In conversation yesterday after hearing of the award, Sutherland gave thanks to Wesley Clark, builder of “what was then the world’s biggest computer, the TX-2” for letting him use it “for hours at a time” to develop Sketchpad. “Being able to draw on a computer screen was totally unusual and unexpected, and awakened a lot of people to the possibility of using computer graphics,” the new laureate remarked.

Asked if he could imagine then the kind of applications his work would inspire, Sutherland admitted he had “no idea what it would lead to. I did it because it was interesting to do. I was given access to a computer. I wanted to make drawings on that computer, because I liked drawings, and I liked to make them neat, and the computer delivered that. I did what I did because each step was interesting and technically possible, and clearly gave us access to information in a new way that would obviously be useful, even if how it would be used was not clear.”

The first virtual reality headset

A few years later, as a professor at Harvard University, Sutherland created the first virtual reality headset “with potential to track the user’s gaze,” the committee explains. This device, which he built with his students in 1968, was nicknamed “The Sword of Damocles” due to its weight, and is referred to in the citation as the precursor of “today’s virtual and augmented reality systems such as HoloLens, Rift and Vive.”

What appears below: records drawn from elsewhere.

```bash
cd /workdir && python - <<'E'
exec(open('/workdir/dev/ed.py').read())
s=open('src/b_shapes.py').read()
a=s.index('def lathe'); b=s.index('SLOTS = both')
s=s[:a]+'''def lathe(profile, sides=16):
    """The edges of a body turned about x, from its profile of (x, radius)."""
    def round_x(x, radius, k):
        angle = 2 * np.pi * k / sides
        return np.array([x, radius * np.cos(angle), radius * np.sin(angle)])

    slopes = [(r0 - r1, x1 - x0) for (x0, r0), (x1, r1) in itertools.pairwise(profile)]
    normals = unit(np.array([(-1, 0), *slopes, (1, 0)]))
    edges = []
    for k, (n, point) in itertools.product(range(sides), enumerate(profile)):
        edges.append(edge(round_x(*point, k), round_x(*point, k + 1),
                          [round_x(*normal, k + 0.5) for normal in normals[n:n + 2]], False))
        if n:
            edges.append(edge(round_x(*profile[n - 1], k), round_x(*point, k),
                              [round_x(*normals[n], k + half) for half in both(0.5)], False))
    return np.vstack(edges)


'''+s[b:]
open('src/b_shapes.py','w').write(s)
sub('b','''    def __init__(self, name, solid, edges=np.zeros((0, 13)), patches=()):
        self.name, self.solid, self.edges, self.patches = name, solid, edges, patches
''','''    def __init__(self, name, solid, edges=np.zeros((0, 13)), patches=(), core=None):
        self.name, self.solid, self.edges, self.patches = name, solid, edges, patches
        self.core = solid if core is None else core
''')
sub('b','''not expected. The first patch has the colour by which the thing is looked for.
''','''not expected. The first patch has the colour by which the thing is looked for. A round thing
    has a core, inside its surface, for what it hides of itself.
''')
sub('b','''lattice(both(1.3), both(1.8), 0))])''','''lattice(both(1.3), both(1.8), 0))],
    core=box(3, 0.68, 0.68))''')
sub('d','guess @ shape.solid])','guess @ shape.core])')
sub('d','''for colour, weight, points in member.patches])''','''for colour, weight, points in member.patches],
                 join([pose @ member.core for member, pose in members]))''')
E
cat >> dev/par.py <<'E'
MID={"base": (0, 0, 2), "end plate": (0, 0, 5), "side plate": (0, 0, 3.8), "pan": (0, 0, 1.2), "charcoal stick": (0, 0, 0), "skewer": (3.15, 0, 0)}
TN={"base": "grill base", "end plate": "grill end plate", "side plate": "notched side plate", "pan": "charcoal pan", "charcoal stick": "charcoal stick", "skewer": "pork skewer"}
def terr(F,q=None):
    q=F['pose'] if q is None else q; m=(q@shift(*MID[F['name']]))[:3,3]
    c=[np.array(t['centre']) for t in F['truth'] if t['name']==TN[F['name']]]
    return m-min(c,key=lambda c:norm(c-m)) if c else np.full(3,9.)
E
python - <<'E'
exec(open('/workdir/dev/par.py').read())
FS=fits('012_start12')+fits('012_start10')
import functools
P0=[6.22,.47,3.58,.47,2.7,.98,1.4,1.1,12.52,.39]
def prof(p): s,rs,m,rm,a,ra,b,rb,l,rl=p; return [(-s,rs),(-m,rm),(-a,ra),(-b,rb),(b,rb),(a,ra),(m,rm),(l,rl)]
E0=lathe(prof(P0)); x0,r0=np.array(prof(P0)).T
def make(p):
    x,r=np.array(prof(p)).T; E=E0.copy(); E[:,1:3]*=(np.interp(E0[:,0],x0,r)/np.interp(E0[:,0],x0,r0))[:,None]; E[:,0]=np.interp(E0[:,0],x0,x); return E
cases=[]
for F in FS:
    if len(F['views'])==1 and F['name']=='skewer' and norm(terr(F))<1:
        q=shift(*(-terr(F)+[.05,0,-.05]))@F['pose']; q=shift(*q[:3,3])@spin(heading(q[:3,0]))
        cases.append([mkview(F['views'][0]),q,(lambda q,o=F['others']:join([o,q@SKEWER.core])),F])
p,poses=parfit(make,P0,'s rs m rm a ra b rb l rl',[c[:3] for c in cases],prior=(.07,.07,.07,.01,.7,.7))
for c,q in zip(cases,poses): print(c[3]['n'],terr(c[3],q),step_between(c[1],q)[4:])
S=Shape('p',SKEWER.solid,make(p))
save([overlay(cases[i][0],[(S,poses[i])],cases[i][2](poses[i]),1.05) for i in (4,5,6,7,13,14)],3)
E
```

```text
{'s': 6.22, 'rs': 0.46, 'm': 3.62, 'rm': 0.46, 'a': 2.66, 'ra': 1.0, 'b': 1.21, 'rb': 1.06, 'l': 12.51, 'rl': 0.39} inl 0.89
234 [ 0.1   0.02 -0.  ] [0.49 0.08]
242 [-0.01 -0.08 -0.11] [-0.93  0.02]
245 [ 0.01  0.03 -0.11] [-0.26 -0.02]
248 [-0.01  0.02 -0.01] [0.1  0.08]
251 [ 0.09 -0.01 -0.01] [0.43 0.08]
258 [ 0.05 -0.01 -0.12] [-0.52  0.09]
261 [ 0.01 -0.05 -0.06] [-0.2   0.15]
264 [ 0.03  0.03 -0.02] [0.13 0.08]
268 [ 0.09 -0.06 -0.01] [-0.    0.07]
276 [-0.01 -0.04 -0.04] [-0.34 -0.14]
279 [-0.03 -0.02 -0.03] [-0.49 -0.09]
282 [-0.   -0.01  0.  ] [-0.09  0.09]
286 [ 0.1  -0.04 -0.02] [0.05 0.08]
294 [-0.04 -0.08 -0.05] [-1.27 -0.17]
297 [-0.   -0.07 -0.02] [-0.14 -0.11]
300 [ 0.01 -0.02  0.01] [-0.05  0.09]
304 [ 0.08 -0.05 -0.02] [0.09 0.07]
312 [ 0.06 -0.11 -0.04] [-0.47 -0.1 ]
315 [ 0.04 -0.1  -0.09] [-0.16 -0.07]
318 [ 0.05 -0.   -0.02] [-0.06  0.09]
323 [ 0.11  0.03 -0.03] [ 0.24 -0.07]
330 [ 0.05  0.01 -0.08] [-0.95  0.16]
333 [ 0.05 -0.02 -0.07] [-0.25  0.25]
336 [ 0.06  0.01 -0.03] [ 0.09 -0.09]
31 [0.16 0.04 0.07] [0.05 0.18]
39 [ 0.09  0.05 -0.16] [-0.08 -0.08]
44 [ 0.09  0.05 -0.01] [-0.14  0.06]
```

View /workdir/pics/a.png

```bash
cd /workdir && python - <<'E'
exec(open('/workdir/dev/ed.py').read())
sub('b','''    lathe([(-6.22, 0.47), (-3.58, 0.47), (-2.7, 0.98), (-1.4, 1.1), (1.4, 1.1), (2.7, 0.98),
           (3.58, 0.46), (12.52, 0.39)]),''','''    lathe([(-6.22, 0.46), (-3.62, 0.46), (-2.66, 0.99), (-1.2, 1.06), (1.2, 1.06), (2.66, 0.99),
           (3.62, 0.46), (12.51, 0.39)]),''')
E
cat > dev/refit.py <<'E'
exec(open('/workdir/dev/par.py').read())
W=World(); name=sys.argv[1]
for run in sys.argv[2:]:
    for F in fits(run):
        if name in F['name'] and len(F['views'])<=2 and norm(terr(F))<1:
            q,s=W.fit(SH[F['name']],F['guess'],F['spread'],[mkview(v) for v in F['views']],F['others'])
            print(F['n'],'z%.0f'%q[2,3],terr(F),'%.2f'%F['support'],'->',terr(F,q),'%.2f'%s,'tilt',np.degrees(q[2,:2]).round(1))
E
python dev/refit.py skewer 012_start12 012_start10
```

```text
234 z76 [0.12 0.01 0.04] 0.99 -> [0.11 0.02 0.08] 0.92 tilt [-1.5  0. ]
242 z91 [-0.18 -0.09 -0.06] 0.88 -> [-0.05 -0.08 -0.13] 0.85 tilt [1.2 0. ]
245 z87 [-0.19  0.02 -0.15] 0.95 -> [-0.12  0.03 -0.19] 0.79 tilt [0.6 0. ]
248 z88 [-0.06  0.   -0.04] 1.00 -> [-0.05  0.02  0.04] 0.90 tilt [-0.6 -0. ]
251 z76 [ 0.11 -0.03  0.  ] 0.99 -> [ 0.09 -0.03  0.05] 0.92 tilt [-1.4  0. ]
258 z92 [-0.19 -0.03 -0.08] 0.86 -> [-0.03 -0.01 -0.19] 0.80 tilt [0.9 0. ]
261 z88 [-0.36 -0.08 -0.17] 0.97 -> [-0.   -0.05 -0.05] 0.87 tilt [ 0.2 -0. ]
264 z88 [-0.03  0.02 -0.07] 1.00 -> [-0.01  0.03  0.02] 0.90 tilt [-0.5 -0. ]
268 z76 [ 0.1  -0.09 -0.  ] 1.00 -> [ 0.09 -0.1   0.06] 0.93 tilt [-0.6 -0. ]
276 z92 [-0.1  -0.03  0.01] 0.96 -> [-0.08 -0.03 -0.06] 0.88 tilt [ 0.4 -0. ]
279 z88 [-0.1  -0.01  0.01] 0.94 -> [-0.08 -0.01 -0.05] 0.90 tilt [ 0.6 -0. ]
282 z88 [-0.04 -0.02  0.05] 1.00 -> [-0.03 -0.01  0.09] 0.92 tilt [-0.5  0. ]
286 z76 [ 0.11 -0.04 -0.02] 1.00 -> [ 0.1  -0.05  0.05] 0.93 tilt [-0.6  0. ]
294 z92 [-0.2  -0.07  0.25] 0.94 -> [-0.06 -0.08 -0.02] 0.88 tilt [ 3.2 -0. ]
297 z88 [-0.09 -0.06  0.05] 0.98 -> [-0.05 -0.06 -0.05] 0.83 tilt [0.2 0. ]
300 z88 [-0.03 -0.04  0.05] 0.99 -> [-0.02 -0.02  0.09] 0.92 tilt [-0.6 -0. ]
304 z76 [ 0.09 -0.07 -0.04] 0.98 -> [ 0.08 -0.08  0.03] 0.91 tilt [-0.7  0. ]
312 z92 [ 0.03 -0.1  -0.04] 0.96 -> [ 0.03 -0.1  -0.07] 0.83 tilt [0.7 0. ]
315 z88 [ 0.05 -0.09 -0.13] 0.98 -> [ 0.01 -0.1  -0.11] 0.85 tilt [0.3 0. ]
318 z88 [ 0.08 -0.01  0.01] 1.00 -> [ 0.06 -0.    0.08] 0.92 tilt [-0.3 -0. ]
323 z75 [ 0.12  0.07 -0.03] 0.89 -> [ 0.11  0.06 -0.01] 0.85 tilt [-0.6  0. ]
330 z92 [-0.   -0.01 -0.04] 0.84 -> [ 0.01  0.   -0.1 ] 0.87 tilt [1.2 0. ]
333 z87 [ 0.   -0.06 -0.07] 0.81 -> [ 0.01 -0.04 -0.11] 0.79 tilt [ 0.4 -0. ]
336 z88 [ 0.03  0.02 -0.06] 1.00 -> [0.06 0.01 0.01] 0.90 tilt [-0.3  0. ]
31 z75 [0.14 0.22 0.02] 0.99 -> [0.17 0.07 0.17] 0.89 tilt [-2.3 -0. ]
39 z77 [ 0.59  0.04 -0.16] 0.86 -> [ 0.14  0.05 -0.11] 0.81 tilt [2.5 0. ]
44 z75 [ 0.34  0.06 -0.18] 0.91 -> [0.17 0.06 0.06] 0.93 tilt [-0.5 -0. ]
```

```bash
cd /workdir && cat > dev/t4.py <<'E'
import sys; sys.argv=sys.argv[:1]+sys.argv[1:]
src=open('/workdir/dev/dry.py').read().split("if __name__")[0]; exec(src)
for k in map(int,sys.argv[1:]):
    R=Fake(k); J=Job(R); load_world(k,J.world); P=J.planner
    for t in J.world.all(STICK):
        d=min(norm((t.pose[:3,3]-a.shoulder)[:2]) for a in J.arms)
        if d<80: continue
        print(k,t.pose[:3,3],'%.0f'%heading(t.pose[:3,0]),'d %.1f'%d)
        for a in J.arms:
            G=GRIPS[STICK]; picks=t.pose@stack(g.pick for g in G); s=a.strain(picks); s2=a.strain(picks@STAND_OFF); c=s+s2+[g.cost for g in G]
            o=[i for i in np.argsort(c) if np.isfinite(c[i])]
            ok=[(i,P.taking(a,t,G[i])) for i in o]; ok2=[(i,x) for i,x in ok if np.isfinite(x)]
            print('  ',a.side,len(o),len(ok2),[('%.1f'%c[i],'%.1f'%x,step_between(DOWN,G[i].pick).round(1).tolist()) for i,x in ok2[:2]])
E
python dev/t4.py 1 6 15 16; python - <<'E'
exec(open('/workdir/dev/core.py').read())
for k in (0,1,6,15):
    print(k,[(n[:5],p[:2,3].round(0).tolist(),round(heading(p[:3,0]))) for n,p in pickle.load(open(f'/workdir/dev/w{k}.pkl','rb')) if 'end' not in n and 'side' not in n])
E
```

In the original paper describing the device, Sutherland explained that his goal was “to surround the user with three-dimensional information,” an image that “must change in exactly the way that the image of a real object would” when the observer moves their head. The objects projected “appear to hang in the space all around the user,” writes Sutherland, for whom “the biggest surprise” was the enthusiastic response of the device’s initial public and the “realism” of its images. He ends the report confessing that at the outset he had “no idea how much effort would be involved.”

As with Sketchpad, Sutherland had no inkling of the world that virtual reality would open up. Nor is he willing now to hazard predictions about its future uses: “If you want to know the future, you have to ask the people who make it not the people who started it. I have no idea what other people will do.”

More than 60 patents

Sutherland’s influence has spanned academia and industry. Not only does he himself hold over 60 patents, but a number of his students have gone on to found some of the sector’s most thriving companies.

In 1968 he moved to the University of Utah, where he incorporated Evans & Sutherland, a firm that pioneered the development of 3D graphics hardware, and was accompanied by “brilliant students,” he remarked yesterday. “Their excellence enabled several of them to be involved in entrepreneurial companies, some of which did marvelous things. For instance, Edwin Catmull started Pixar, which makes very entertaining films. And John Warnock was one of the founders of Adobe. I am pleased to have known those people and made some small contribution to their education.”

His next academic appointment, in the 1970s, was at the California Institute of Technology, where he worked closely with Carver Mead, winner of the Frontiers of Knowledge Award in the fourth edition. Sutherland’s name was put forward for the award by another Frontiers laureate, Leonard Kleinrock, honored in the seventh edition.

The latest awardee makes just one assertion about the future; that it will depend entirely on the next generation’s spirit of inquiry: “Young people are wonderful. They don’t know what they can’t do, so they go ahead and do it.”